Chasse aux calandres


Je ne suis pas un Saïdeen, mais j'ai eu des activités professionnelles dans la région dans les années 50. Technico commercial à la Compagnie Algérienne de Tracteurs d'Oran, (concessionnaire Caterpillar, John Deere, etc.…), mon agent local était Diego Ségura qui avait sa forge dans l'immense cour de la famille Juan. Cet homme plein de bonté et d'énergie a probablement été le dernier à disposer d'un savoir-faire incomparable dans la fabrication de ces immenses chariots Hippo qui servaient surtout à la clientèle indigène. Mes clients avaient pour nom: Catroux, David Georges à Aïn el Hadjar dont le clos St Antoine était exporté en Suisse (peu de gens en avaient connaissance). J'avais aussi les Perrin, Garcia à Wagram (où j'ai chassé à la lampe et à la cloche les calandres qui venaient du sud), les frères Ruiz et bien d'autres dont les noms m'échappent. Comme je disposais d'une Peugeot 203, j'ai parfaitement connu et sympathisé avec le père Kauffmann, bel homme débonnaire et attachant. J'ai su que son fils était devenu vendeur Peugeot aux Grands Garages de la Sarthe.

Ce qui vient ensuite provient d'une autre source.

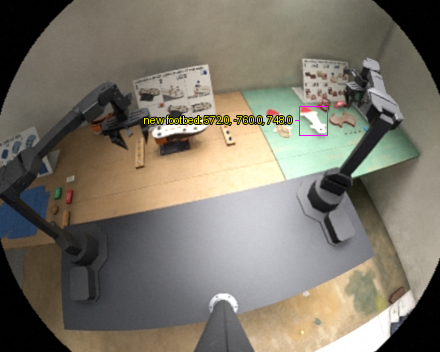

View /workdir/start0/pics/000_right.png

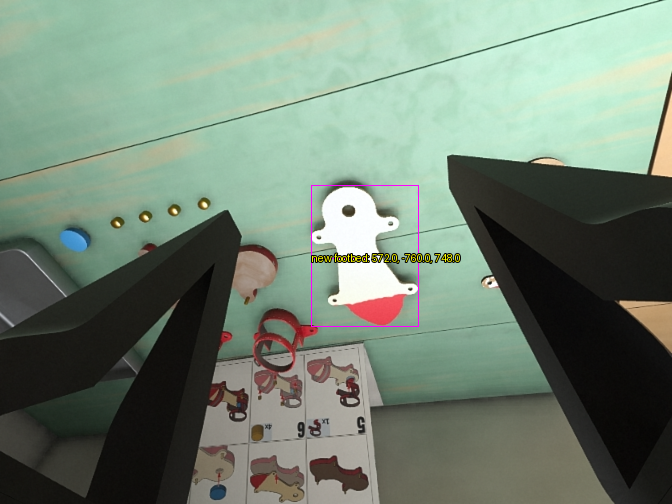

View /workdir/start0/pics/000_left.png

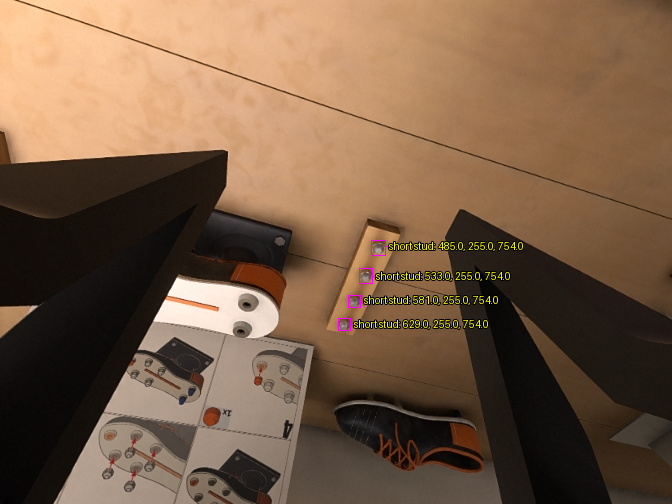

Pour ceux qui n'ont jamais pratiqué la "chasse aux calandres" sur les Hauts plateaux (ce n'est pas un gag), voici comment je l'ai pratiquée. A la fin des moissons en juillet et me trouvant avec Diego Ségura en compagnie des Pélégrin père et fils à Wagram, nous avions repéré au soleil couchant des nuées de calandres qui se posaient dans les chaumes. Afin de délimiter les aires de repos de ces volatiles, Diego et les Pélégrin avaient demandé, moyennant une petite pièce, à un petit "yaouled" du coin de rester en faction jusqu'à nuit noire; condition indispensable. Plus tard alors que l'obscurité était totale nous sommes arrivés sur les lieux avec une lampe à carbure et une cloche ou quelque chose y ressemblant. Au début, et méfiant de surcroît, j'ai cru à une grosse farce et me suis tenu en retrait.

La chasse ou plutôt le ramassage des oiseaux à débuté avec le lancinant tintement de la cloche à un rythme approprié; le but étant de couvrir le bruit de nos pas et d'anesthésier leurs réflexes à s'enfuir. La lampe à carbure était obligatoire car dégageant une lueur uniforme et la lampe torche était exclue pour ce genre d'expédition. Il ne nous restait plus qu'à cueillir ces oiseaux et de les enfouir "fissa" dans les sacs de farine que nous portions sur le côté. Il suffisait de très peu de temps pour remplir et traîner ces sacs pleins à raz bord jusqu'à la voiture. Ramenant à Oran une partie de ma chasse j'en avais distribué à tout l'immeuble ou j'habitais et promis à ma mère de ne plus lui apporter de calandres, et lui éviter la corvée du plumage. Il y a maintenant près de cinquante ans que je me suis livré à cet exercice et mes souvenirs sont toujours présents dans mon coeur. Nostalgie, nostalgie quand tu nous tiens.